“The creative jobs of the future will not fit into boxes as neatly labeled and divided as the professions of today. The positions that involve mastery and the use of powerful technologies will be filled by people who combine a range of different skills from different disciplines. These jobs will require not just interdisciplinary but antidisciplinary thinking and doing.” ~ Mitch Resnick, MIT Media Lab
I just completed a seven thousand mile voyage going west across Canada, with an extended itinerary that led east across the United States. I traveled entirely by train. No internet, no access to bits of incoming information or news. It was, for me, a new window into big picture thinking. Although some were alarmed as they boarded VIA Rail from Toronto, most realized that something profound was about to happen en route to Vancouver, and it would reflect the best kind of learning.

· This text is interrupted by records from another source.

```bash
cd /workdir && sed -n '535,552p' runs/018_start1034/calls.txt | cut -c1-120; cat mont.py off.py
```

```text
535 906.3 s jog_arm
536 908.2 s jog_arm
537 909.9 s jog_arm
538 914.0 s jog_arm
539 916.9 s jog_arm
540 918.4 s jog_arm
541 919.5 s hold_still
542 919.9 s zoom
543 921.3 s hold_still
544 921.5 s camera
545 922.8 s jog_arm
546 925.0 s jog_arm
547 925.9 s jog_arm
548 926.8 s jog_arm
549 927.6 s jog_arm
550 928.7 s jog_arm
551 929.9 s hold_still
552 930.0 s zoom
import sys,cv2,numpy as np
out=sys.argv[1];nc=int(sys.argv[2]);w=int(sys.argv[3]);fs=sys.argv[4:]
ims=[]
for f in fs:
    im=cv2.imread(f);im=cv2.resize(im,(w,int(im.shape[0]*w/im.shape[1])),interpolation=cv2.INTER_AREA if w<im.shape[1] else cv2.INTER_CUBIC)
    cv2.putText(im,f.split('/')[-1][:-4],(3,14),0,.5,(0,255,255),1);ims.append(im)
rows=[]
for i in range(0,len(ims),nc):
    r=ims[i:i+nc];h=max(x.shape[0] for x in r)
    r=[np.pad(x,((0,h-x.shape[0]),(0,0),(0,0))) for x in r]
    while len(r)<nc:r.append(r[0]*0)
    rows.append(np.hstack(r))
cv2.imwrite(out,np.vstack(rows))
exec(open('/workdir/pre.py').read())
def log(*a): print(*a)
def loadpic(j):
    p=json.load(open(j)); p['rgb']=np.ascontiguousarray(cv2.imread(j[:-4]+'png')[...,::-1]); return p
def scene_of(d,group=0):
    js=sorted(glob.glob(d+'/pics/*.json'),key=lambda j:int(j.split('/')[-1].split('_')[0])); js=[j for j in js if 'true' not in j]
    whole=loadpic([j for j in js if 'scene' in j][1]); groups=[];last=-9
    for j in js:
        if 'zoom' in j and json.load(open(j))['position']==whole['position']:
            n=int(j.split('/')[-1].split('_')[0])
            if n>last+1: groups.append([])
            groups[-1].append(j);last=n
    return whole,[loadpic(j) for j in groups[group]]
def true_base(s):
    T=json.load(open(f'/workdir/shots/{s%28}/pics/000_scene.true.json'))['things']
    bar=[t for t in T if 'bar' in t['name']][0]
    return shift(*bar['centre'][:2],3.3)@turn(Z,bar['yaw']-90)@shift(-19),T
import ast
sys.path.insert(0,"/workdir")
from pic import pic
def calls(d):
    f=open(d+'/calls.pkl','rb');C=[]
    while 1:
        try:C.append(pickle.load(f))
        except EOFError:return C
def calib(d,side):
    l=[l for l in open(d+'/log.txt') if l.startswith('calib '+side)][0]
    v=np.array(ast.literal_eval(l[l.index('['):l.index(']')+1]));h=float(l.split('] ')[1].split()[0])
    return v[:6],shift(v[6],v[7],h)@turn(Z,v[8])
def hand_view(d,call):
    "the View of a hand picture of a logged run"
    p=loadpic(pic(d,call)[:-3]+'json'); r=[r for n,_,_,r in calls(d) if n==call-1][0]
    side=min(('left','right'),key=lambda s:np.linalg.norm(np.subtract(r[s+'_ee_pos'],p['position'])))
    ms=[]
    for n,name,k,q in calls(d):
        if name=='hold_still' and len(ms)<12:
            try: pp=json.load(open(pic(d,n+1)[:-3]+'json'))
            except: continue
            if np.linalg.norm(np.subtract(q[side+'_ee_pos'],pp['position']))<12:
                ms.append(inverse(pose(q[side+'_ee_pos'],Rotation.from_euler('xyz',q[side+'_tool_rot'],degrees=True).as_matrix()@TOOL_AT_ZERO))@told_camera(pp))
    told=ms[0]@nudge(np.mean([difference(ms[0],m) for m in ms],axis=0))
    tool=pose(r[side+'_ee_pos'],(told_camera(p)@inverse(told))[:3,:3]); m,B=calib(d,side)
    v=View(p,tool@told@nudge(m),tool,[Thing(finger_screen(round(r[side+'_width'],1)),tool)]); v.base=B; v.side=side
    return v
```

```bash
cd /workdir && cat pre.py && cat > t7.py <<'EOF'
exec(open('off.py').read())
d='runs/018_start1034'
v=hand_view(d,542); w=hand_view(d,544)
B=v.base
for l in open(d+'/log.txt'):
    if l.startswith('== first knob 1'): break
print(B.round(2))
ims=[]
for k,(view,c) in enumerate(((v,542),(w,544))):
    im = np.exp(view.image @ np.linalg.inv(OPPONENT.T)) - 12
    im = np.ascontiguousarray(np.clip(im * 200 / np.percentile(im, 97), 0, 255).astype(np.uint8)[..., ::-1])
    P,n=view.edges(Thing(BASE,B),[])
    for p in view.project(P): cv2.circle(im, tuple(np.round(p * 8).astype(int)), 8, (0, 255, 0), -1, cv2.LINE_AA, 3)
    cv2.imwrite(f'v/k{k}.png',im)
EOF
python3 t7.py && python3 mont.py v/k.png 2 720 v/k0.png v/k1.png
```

When we awoke the first morning to a wide angle view of the Canadian Shield, I got the full picture of a mineral-rich area of rock. I learned that it evolved somewhere between 4.5 billion and 500 million years ago. One fellow passenger explained that the Shield extends west from Labrador to the Great Lakes, and all the way to the Hudson Bay. Over breakfast, engaging in casual conversation and observing the vistas, I gave thought to this new concept.
We sped along on the trans-Canadian rail with only brief stops. In the midst of nature’s extremes, from the Plains through the Rockies, I witnessed a majestic whole. My mind felt as wide open as the spaces. Without clutter or interruption, ideas flowed in a soothing, boundary-free stream.
I was astounded to find myself back in training. And it became clear to me just how my experience could translate into crucial directions for schools.
Taking for a moment, the vantage point of a land even further away, I reflected on the Finnish perspective. Their’s is truly a big picture vision of education. The Finns cultivate active, independent learning, where kids learn to frame, dissect, and figure out diverse solutions to problems with the aid of well-trained teachers. Students work in tandem with their peers, crossing curricular boundaries, as they will when they enter the world of work.
“The aim of Finnish primary education is not ‘school readiness,’ but to promote children’s growth into humane individuals and ethically responsible members of society by guiding them toward responsible action…This framework emphasizes the development of thinking in relation to language and communication, mathematics, ethics and religion, environmental issues, physical development, and arts, and culture. All of these domains must be handled in a way that supports children’s holistic growth.” (Finnish Lessons 2.0, 2015)
Learning can be a slow journey into unbounded (antidisciplinary) spaces where minds are free to imagine and students have enough time to envision their own connections. Let’s give our kids the chance to see the big picture – a meaningful context – in an era in which it’s so easy to get lost in the details.